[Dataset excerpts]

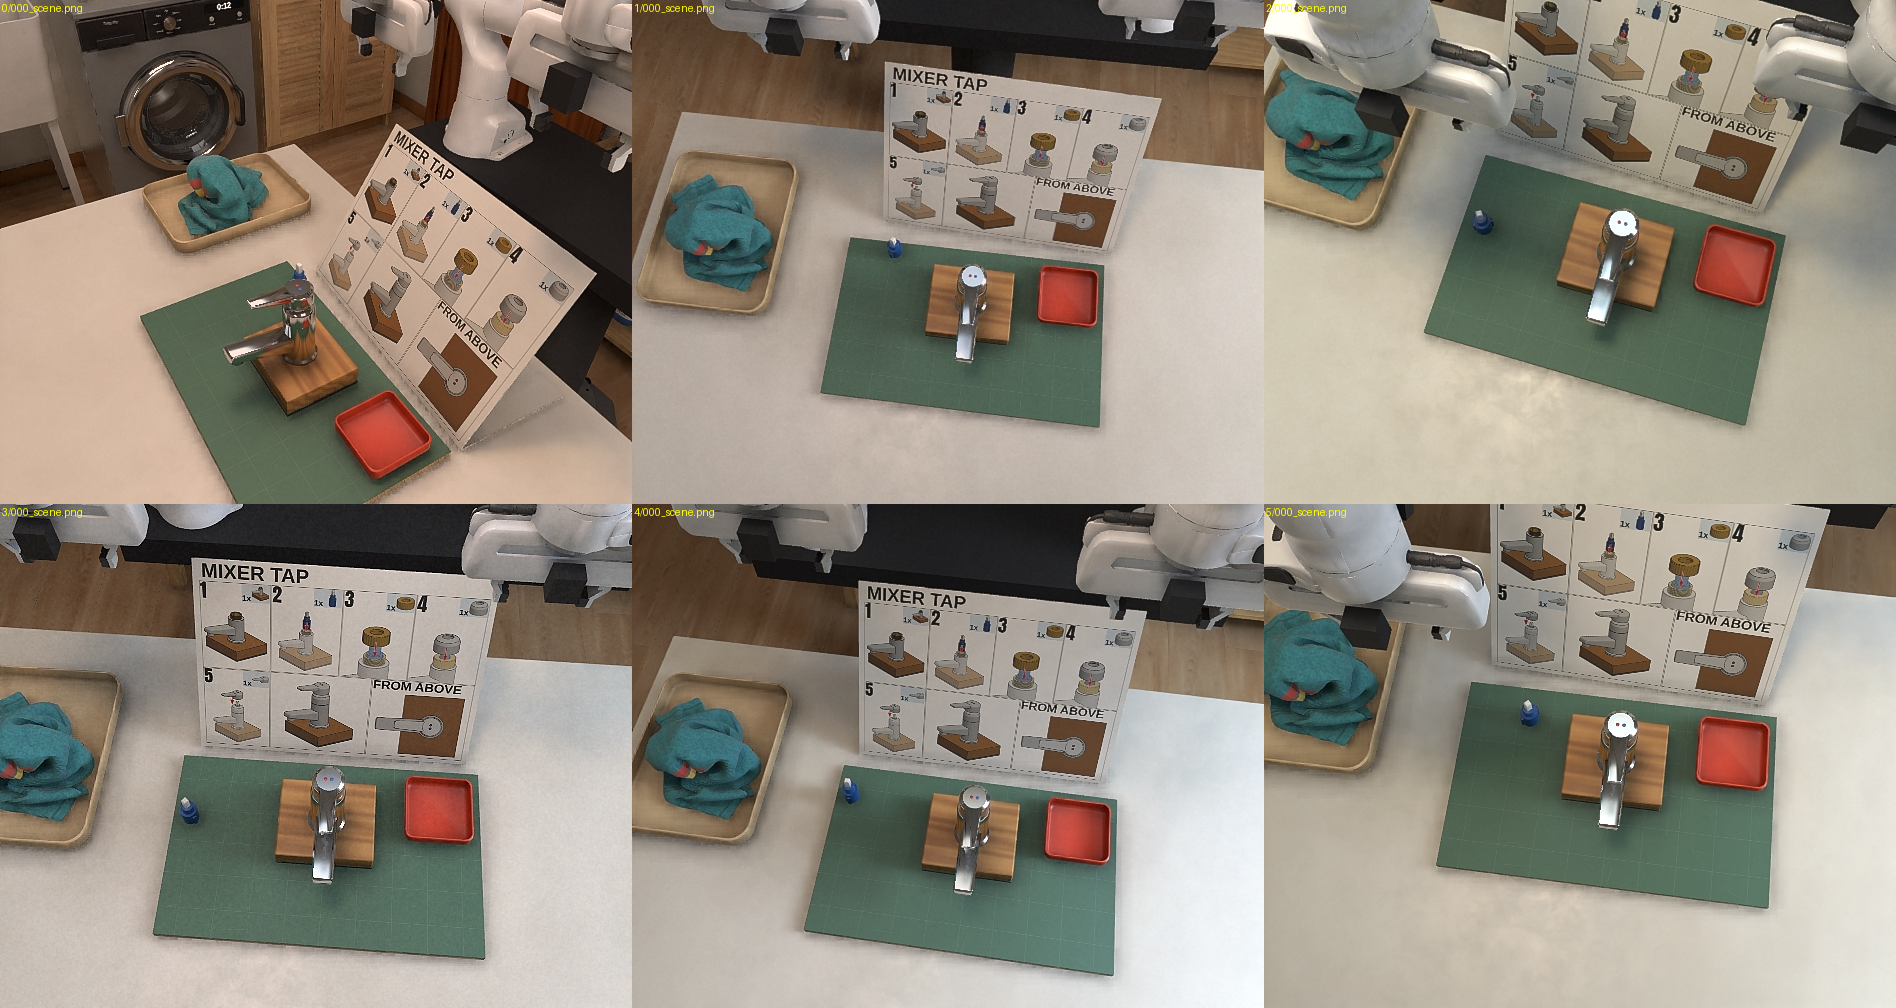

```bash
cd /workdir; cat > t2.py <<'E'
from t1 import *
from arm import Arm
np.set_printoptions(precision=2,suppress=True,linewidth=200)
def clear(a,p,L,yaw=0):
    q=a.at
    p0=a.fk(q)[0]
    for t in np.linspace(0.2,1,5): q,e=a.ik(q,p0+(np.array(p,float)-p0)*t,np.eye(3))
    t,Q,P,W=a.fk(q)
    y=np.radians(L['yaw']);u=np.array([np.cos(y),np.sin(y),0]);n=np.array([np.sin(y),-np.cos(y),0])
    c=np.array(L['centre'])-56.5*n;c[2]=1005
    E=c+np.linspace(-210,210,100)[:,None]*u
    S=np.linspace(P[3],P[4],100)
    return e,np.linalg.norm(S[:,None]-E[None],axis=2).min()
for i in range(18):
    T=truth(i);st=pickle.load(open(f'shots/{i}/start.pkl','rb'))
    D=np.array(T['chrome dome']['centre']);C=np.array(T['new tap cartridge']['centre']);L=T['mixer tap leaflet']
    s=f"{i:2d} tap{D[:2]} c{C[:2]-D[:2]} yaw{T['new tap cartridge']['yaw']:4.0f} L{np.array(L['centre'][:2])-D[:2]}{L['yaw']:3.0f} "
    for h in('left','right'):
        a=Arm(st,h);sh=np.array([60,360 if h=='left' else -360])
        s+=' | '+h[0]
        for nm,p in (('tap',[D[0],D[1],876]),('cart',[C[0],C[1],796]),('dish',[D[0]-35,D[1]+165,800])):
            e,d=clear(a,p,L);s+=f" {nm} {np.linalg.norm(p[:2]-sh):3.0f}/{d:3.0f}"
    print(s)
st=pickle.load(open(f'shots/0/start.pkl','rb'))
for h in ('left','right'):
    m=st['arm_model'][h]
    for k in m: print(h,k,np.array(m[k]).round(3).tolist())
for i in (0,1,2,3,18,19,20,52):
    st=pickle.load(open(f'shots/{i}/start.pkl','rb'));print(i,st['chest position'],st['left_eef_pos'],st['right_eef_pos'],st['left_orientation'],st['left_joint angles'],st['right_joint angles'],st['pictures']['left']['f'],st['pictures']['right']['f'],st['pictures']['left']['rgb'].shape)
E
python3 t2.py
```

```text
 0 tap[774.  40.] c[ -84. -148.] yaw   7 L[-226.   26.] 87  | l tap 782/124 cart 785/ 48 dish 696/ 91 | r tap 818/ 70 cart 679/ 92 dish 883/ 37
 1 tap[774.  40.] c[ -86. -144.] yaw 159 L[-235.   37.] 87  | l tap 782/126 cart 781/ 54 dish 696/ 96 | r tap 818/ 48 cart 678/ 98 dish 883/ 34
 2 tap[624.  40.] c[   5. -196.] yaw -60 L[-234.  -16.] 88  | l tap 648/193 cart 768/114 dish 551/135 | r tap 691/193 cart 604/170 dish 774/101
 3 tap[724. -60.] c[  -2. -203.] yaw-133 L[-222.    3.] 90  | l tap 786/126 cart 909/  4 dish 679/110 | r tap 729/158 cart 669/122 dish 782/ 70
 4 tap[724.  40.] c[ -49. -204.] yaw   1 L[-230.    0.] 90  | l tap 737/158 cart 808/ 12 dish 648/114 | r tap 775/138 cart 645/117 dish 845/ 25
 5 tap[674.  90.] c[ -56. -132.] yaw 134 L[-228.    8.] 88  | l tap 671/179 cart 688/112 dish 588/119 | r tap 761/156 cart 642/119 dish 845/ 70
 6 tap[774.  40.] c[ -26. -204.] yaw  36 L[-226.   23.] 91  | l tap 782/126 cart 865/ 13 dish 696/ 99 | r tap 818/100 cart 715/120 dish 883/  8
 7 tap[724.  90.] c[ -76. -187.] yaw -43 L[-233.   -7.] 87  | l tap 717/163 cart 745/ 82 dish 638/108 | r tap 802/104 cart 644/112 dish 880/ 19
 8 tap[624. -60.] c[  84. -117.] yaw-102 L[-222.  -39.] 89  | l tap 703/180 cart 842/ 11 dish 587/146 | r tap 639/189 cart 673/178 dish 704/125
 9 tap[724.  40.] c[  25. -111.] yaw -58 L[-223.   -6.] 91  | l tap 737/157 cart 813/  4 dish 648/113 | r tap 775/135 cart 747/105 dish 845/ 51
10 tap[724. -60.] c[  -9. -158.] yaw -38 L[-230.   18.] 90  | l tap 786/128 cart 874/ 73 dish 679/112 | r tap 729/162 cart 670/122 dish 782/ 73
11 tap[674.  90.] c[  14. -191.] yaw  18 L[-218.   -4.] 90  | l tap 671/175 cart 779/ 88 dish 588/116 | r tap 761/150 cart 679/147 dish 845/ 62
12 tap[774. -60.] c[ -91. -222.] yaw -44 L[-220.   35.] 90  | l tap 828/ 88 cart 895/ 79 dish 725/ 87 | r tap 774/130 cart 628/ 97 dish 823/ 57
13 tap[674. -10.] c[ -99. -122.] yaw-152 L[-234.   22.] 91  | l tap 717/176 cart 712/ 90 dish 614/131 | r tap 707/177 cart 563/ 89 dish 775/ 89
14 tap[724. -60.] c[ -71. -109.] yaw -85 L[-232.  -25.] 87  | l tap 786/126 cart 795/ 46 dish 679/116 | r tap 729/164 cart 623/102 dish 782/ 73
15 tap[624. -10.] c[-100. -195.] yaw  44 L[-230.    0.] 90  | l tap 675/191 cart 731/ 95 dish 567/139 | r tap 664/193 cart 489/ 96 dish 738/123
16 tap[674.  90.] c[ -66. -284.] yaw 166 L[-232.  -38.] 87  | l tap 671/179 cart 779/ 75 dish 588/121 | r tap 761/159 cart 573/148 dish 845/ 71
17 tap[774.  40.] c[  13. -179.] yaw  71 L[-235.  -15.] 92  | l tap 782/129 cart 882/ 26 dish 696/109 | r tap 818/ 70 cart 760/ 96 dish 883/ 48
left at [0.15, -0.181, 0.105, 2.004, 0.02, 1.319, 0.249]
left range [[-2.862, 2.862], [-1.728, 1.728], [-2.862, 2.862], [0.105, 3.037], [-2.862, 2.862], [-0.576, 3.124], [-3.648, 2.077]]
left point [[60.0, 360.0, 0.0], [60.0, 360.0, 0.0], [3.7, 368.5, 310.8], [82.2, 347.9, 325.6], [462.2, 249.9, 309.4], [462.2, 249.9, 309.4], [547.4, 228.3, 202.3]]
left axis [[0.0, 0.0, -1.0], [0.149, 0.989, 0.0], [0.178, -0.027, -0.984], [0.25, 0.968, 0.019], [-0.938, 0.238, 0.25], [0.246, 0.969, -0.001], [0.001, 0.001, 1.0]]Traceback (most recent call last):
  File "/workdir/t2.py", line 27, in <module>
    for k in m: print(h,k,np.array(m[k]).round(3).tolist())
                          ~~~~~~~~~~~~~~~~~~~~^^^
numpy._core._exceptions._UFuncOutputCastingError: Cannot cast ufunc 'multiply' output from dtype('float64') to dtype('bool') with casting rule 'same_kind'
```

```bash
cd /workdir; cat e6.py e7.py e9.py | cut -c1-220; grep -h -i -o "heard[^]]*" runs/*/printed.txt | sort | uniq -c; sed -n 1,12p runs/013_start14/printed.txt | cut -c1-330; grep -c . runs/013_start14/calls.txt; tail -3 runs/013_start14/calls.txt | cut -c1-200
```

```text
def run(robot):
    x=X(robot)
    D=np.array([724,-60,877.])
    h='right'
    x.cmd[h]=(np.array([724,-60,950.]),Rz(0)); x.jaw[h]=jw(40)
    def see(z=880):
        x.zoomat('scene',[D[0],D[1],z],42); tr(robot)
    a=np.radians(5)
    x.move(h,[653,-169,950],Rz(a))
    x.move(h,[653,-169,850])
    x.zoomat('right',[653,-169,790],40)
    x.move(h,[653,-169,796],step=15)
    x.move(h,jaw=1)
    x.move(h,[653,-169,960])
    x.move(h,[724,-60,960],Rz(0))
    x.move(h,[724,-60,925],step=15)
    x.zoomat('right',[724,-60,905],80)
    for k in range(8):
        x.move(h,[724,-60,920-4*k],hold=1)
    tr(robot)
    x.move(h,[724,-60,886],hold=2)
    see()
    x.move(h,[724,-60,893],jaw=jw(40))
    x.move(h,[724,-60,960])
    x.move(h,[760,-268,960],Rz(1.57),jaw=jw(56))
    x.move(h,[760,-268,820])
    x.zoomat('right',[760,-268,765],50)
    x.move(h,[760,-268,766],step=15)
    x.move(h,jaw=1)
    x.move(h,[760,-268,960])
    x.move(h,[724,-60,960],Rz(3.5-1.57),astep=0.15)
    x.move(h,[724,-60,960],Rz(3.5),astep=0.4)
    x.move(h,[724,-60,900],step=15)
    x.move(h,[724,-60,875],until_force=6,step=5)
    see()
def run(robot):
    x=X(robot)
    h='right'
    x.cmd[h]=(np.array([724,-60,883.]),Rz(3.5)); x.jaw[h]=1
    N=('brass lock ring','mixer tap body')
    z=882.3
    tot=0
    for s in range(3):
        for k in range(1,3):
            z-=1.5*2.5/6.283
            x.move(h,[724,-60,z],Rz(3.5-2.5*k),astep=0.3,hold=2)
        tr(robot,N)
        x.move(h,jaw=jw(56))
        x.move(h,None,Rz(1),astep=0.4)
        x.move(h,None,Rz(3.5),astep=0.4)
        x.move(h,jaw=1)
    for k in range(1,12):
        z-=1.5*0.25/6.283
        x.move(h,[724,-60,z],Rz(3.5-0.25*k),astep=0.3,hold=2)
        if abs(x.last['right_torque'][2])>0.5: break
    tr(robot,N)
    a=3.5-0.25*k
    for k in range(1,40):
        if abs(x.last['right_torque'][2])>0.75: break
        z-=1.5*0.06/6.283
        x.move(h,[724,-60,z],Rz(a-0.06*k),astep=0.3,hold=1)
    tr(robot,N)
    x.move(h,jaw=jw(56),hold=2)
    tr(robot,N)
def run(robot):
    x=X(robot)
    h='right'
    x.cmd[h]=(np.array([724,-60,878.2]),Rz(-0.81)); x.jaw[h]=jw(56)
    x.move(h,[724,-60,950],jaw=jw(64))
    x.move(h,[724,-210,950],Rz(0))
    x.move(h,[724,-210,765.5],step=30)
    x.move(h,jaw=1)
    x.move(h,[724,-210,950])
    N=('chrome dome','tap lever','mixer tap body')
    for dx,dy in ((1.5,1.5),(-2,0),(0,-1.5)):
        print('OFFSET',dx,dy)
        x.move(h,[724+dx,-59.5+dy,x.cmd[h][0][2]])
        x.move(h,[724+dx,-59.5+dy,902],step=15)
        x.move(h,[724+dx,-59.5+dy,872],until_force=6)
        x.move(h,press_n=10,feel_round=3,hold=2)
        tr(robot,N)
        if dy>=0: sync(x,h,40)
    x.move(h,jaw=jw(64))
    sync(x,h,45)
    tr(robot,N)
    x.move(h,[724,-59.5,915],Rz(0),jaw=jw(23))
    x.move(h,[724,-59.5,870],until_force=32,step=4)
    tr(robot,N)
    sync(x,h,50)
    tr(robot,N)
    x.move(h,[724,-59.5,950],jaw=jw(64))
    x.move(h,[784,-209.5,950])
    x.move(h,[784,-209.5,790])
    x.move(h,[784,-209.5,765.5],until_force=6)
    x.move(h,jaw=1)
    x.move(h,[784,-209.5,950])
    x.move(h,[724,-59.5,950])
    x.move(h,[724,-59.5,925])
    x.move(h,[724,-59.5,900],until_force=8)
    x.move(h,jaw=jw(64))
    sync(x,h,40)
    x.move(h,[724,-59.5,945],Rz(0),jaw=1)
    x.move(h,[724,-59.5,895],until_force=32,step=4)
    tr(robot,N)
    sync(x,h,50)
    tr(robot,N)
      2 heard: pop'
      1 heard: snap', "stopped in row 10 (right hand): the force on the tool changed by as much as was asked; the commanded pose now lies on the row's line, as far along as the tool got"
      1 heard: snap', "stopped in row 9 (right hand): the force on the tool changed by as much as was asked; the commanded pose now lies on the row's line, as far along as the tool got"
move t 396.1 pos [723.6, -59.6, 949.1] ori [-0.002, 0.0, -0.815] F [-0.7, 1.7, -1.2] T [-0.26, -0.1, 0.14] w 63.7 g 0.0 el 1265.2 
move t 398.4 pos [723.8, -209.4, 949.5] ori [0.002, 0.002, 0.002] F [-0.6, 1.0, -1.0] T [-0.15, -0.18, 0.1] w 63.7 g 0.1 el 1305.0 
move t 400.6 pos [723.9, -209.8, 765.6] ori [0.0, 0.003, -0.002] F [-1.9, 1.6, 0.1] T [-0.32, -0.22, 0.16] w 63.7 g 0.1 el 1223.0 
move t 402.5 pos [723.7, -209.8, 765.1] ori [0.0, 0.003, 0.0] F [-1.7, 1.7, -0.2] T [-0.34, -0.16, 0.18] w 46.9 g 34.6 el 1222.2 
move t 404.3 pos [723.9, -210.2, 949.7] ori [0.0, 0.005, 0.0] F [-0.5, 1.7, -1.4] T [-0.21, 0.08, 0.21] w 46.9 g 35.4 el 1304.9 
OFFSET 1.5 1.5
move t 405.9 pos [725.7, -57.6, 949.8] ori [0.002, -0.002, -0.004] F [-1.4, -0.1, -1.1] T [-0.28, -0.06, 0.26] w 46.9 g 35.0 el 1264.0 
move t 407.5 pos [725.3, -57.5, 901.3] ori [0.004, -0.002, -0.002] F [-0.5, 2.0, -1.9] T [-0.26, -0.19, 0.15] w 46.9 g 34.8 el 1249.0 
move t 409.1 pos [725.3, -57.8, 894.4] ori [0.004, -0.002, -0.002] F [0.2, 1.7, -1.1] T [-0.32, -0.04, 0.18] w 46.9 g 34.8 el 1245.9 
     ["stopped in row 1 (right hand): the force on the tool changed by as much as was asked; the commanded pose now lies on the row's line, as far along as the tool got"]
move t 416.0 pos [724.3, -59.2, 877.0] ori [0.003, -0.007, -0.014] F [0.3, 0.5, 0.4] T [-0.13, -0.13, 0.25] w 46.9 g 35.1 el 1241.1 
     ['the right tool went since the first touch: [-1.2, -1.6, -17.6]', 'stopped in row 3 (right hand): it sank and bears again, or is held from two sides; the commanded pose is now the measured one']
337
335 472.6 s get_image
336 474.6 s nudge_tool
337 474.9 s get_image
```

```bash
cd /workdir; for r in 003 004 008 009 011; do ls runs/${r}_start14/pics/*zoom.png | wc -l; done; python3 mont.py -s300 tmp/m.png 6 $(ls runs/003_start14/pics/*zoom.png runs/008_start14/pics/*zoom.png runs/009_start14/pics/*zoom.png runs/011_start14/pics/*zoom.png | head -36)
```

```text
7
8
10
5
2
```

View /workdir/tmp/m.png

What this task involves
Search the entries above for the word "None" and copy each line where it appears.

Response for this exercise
    E=c+np.linspace(-210,210,100)[:,None]*u
    return e,np.linalg.norm(S[:,None]-E[None],axis=2).min()
        x.move(h,None,Rz(1),astep=0.4)
        x.move(h,None,Rz(3.5),astep=0.4)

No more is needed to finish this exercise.